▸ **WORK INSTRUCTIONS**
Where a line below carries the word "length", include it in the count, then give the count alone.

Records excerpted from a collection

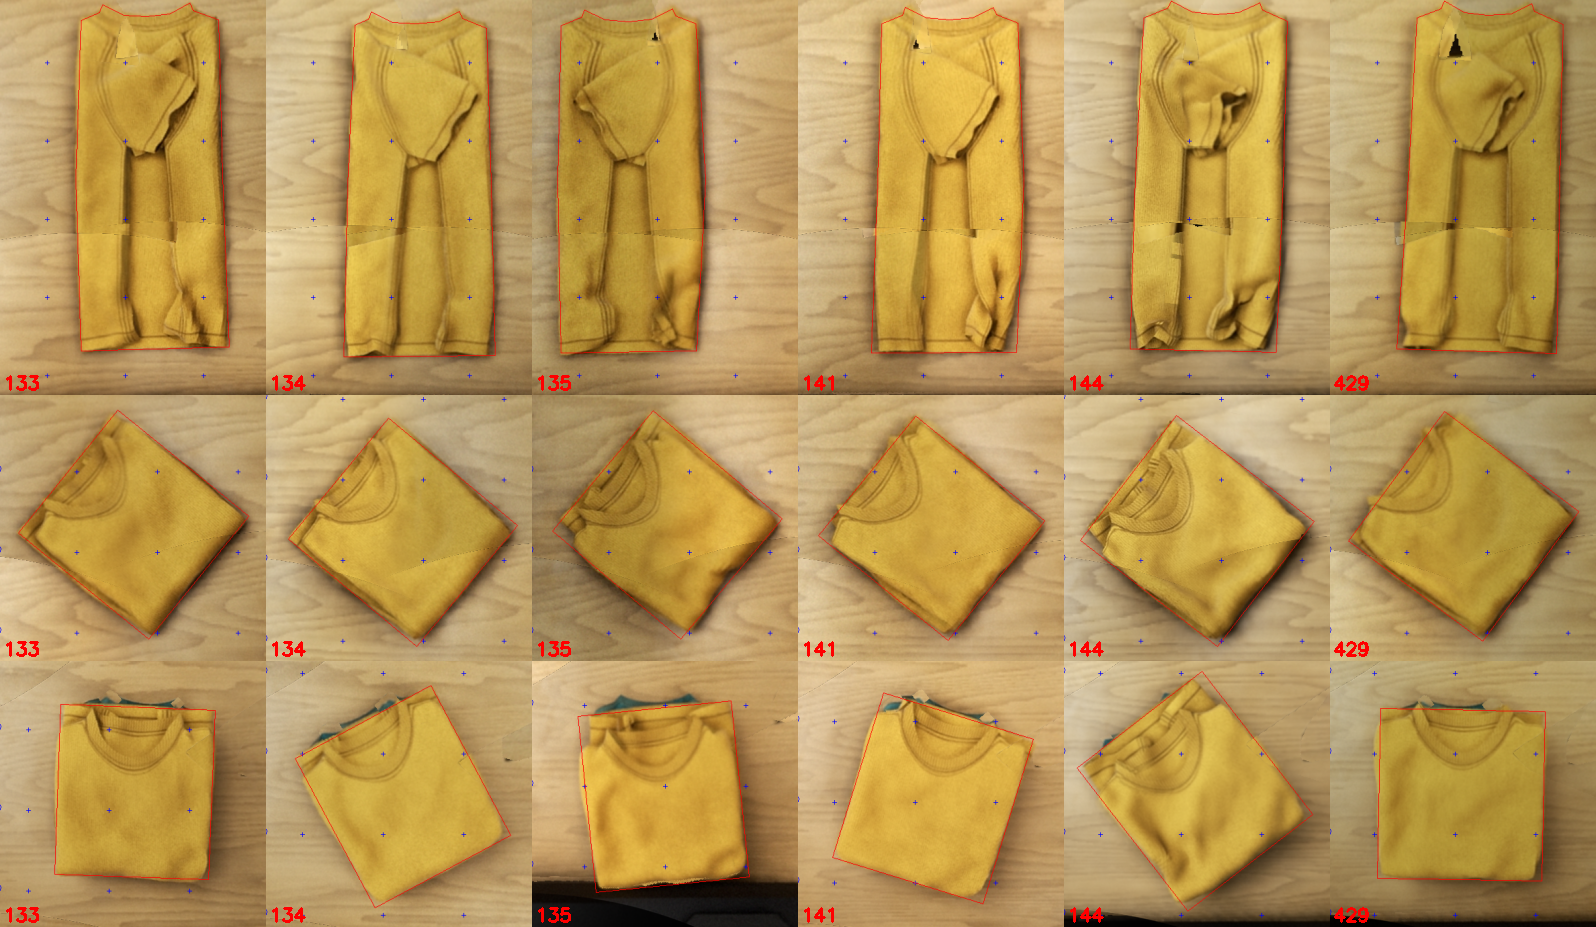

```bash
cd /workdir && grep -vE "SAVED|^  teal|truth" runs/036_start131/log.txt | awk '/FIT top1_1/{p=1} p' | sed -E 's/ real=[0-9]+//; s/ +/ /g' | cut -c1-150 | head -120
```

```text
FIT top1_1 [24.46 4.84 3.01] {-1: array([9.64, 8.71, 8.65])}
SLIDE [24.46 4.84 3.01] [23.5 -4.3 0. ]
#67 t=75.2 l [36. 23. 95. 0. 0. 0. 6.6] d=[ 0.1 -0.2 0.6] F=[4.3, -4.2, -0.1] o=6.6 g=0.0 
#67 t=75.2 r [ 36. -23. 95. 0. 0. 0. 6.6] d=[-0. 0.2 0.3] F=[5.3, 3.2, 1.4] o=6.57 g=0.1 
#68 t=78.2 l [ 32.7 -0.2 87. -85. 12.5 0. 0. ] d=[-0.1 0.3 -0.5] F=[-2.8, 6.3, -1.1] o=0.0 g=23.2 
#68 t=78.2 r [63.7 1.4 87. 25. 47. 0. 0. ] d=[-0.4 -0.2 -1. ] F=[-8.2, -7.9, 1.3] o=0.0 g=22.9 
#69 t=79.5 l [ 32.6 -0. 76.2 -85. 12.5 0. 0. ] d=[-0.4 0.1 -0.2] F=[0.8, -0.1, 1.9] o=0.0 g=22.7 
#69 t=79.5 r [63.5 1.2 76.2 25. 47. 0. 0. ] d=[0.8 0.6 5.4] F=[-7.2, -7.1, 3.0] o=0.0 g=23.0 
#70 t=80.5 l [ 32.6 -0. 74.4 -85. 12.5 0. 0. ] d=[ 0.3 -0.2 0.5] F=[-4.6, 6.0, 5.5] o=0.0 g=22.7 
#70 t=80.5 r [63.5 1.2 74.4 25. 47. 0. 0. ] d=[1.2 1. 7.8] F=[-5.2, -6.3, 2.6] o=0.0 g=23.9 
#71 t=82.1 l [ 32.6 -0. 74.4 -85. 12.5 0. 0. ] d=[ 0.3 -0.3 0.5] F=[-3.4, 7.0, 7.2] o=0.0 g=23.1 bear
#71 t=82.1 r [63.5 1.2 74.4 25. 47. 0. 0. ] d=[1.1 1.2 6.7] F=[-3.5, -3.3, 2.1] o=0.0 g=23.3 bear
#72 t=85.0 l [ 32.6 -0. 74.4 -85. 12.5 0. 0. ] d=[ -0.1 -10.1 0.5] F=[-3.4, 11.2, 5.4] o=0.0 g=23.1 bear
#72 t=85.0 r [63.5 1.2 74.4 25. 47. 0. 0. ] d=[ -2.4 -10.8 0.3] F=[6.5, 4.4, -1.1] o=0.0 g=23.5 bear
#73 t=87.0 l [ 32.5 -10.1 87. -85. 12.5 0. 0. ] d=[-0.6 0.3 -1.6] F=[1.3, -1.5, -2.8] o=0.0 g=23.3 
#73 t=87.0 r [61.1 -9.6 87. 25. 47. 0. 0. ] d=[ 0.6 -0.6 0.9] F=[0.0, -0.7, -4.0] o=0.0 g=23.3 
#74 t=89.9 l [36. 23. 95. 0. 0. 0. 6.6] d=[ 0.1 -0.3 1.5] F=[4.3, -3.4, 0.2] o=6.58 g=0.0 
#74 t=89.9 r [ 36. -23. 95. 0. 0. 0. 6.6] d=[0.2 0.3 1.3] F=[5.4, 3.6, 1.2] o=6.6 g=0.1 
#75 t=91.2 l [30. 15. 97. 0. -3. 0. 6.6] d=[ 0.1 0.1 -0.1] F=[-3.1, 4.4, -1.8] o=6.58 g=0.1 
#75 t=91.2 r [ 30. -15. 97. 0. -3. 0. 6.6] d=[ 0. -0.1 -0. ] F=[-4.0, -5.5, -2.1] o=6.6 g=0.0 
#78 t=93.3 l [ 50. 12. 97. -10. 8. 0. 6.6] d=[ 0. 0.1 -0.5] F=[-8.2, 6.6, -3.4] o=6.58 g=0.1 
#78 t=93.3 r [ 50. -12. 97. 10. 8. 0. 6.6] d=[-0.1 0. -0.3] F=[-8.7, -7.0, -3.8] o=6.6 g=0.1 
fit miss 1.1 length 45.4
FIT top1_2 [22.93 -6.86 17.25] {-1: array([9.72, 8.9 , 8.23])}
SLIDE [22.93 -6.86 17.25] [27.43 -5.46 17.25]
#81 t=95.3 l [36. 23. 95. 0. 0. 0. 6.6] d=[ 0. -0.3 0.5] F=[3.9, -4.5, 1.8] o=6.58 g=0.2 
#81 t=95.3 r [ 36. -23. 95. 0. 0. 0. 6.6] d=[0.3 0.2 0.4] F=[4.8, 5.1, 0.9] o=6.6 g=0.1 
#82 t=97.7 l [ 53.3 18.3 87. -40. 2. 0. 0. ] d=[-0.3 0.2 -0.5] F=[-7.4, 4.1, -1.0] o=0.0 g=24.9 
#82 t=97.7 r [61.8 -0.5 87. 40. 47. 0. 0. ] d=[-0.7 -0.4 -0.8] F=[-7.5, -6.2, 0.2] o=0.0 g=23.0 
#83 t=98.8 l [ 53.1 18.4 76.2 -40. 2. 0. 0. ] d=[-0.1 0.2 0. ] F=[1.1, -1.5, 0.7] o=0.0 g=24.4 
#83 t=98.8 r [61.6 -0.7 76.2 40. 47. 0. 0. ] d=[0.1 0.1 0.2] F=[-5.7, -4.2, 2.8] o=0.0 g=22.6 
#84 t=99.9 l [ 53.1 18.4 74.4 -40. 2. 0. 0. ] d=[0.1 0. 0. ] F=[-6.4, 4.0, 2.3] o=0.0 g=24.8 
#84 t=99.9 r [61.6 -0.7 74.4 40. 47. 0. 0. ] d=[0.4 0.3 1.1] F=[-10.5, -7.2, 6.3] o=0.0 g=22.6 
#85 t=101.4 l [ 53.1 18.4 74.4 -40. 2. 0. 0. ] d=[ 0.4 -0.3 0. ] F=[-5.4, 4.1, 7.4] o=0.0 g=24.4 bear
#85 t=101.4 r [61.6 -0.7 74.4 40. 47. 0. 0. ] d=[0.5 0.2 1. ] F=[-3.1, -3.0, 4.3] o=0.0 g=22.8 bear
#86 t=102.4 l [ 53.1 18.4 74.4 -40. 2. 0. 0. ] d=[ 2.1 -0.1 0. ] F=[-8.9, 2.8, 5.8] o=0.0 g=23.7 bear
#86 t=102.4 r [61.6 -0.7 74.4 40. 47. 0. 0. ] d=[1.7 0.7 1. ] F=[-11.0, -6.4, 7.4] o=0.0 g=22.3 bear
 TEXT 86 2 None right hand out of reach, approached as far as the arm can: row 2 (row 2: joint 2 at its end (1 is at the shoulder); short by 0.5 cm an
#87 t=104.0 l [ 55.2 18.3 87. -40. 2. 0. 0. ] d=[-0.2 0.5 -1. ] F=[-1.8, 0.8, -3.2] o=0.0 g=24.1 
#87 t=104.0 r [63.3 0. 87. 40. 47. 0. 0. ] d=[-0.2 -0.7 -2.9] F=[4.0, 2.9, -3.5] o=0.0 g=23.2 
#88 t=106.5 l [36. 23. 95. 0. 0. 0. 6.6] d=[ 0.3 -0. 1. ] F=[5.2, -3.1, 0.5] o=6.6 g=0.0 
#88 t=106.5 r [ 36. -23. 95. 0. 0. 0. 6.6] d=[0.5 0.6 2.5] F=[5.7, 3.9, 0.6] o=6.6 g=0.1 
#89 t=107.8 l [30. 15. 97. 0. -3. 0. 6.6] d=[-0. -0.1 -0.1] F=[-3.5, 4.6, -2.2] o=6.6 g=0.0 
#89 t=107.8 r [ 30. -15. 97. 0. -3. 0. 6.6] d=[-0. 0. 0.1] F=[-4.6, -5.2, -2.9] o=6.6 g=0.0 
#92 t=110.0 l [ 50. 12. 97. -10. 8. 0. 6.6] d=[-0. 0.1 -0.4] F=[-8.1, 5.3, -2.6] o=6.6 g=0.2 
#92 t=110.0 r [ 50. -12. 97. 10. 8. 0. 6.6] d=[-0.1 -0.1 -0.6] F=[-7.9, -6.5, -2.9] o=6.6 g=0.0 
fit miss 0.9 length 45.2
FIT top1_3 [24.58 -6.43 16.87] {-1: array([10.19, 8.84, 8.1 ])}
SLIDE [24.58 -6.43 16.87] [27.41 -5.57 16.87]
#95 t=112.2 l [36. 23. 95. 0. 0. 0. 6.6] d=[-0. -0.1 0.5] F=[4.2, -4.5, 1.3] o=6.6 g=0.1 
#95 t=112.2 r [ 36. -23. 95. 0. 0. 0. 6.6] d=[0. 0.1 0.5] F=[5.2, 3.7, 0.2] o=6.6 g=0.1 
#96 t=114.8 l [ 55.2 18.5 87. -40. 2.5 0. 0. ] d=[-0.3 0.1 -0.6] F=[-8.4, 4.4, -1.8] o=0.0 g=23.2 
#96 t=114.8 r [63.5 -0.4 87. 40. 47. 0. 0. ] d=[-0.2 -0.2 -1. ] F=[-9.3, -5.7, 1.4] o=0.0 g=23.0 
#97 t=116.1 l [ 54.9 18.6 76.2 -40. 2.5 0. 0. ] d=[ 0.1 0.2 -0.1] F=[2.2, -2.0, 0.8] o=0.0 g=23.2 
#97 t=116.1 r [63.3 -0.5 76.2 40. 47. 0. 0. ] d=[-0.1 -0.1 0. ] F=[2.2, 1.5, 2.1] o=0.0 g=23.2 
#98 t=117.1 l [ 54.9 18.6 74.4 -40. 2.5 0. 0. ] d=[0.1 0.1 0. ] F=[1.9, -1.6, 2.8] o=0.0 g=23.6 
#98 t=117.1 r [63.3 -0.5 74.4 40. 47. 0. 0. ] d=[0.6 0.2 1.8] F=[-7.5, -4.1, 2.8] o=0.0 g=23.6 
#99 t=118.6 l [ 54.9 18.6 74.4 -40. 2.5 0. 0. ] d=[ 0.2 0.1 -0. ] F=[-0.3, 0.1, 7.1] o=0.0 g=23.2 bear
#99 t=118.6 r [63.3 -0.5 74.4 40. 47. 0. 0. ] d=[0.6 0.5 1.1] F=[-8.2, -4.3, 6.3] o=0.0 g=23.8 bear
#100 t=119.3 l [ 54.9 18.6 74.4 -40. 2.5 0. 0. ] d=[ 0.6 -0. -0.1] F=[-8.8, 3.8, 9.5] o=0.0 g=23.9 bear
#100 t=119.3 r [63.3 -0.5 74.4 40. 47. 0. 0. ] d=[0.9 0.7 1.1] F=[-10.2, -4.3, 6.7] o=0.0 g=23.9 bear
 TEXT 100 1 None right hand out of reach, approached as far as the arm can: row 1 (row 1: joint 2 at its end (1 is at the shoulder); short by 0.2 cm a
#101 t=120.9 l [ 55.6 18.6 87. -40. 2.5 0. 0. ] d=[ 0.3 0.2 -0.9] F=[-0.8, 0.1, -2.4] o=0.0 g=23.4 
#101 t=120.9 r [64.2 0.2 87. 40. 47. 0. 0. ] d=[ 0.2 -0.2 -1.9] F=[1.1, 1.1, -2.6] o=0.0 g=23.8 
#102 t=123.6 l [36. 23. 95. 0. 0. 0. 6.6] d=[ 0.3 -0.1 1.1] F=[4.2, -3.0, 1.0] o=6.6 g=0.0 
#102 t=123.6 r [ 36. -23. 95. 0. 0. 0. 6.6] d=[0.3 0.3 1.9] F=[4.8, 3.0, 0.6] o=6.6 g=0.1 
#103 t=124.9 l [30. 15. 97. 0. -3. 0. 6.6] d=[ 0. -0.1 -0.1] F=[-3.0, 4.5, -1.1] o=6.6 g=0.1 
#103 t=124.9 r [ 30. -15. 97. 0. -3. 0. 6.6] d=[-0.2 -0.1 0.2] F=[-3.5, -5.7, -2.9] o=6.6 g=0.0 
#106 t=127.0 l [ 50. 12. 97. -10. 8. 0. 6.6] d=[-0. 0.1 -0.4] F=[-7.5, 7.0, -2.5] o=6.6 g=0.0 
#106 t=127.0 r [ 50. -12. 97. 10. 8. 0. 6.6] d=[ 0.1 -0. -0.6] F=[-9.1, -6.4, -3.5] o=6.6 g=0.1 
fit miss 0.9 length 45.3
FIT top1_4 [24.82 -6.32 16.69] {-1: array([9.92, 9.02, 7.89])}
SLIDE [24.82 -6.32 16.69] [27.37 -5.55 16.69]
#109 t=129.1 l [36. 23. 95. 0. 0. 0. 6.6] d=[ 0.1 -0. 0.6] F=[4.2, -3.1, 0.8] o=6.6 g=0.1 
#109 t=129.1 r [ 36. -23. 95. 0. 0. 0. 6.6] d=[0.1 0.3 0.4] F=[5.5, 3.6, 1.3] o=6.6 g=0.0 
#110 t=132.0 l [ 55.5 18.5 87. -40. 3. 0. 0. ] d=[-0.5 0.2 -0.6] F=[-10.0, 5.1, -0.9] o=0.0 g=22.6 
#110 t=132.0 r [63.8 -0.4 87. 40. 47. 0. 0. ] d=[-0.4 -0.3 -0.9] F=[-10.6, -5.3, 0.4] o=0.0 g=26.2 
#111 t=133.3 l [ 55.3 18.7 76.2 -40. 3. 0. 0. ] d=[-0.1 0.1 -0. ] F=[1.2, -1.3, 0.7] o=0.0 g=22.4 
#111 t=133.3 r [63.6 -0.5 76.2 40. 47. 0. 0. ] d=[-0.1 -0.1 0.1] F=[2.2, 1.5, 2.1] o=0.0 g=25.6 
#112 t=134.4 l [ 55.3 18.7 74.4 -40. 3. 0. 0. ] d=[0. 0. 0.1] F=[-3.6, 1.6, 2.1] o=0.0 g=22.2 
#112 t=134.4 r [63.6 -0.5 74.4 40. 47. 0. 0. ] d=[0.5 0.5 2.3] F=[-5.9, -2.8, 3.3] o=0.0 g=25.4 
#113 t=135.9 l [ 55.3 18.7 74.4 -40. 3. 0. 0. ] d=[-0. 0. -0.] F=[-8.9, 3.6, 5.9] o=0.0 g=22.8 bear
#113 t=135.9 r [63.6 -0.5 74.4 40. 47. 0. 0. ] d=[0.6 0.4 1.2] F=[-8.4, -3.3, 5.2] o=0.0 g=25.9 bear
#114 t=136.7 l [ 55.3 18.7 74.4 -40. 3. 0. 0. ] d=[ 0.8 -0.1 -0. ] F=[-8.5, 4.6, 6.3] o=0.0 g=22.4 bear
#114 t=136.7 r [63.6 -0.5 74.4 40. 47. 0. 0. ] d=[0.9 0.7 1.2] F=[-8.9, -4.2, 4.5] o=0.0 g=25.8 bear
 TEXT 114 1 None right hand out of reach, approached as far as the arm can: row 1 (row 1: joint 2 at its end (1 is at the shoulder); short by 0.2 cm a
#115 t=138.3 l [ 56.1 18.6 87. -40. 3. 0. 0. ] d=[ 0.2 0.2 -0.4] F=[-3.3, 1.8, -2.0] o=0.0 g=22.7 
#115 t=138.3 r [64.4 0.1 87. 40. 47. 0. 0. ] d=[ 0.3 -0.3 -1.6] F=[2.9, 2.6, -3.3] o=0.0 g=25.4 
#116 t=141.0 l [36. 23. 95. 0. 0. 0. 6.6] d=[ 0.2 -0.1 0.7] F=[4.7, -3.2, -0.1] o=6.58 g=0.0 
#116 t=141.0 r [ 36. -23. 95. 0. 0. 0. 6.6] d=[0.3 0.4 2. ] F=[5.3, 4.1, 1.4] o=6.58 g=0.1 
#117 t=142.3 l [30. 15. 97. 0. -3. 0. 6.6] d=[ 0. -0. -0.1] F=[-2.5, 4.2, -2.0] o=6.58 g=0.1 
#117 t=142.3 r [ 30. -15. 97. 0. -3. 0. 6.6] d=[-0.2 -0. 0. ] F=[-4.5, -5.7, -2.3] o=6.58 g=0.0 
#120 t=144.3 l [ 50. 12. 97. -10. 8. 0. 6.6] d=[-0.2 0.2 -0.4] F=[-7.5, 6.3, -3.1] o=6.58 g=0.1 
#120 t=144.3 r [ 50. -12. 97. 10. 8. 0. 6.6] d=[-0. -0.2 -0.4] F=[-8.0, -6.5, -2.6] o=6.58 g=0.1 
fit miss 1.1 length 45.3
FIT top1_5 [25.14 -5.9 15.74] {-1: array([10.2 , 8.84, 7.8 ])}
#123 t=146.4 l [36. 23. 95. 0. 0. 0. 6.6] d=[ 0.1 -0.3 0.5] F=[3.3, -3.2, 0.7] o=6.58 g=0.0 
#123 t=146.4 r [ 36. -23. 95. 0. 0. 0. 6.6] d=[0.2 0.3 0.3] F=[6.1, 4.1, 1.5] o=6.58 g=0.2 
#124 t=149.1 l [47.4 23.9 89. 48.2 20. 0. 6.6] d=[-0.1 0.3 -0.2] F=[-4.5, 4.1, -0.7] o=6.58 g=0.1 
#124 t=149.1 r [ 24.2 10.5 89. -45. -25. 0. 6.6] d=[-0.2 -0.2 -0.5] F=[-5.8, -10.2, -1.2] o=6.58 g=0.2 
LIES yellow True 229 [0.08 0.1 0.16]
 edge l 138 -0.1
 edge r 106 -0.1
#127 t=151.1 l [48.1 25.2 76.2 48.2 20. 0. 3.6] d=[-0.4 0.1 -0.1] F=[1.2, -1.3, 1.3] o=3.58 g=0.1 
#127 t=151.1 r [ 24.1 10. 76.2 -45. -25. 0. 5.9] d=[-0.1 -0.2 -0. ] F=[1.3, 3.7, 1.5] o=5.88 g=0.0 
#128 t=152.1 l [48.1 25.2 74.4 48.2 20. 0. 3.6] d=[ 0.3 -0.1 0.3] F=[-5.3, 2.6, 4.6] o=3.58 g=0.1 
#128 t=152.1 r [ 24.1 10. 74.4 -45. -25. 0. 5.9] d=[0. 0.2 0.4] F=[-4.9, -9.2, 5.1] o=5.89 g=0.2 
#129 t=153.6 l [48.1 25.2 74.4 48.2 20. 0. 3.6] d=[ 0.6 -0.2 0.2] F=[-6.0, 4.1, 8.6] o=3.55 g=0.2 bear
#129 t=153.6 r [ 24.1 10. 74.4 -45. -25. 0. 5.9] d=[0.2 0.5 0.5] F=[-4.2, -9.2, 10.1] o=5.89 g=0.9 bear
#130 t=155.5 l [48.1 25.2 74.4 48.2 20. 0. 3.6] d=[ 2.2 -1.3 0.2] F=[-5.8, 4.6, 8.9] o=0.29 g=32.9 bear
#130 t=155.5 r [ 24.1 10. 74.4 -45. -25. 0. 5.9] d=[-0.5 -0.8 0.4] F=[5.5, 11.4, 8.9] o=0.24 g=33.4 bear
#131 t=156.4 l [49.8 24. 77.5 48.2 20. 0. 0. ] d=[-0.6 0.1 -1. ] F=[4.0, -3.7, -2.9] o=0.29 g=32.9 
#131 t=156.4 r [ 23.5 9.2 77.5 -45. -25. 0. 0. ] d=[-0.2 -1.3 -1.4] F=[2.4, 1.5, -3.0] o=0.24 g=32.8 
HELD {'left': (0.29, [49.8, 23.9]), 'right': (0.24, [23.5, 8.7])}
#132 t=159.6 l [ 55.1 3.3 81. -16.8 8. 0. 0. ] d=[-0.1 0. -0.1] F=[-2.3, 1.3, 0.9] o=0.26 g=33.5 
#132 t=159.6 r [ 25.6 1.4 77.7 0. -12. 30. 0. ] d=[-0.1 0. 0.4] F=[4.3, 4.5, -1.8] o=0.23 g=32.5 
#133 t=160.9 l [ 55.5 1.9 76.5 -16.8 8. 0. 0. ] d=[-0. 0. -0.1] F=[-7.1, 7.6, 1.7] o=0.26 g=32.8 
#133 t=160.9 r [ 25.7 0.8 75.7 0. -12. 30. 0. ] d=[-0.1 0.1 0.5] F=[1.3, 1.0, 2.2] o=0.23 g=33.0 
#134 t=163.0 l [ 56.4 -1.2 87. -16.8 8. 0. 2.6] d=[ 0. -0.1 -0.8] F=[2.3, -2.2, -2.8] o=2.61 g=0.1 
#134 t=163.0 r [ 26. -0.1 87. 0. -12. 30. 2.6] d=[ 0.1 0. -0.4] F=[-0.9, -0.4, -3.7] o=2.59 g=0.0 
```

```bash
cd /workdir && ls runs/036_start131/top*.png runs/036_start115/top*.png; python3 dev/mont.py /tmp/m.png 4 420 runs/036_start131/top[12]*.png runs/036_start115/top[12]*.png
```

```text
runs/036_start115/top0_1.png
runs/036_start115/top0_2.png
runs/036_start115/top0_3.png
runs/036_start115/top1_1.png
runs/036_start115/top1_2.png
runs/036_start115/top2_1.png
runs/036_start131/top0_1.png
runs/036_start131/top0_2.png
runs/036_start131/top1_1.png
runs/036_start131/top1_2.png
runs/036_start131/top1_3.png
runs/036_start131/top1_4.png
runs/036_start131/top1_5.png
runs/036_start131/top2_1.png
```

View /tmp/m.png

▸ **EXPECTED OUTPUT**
4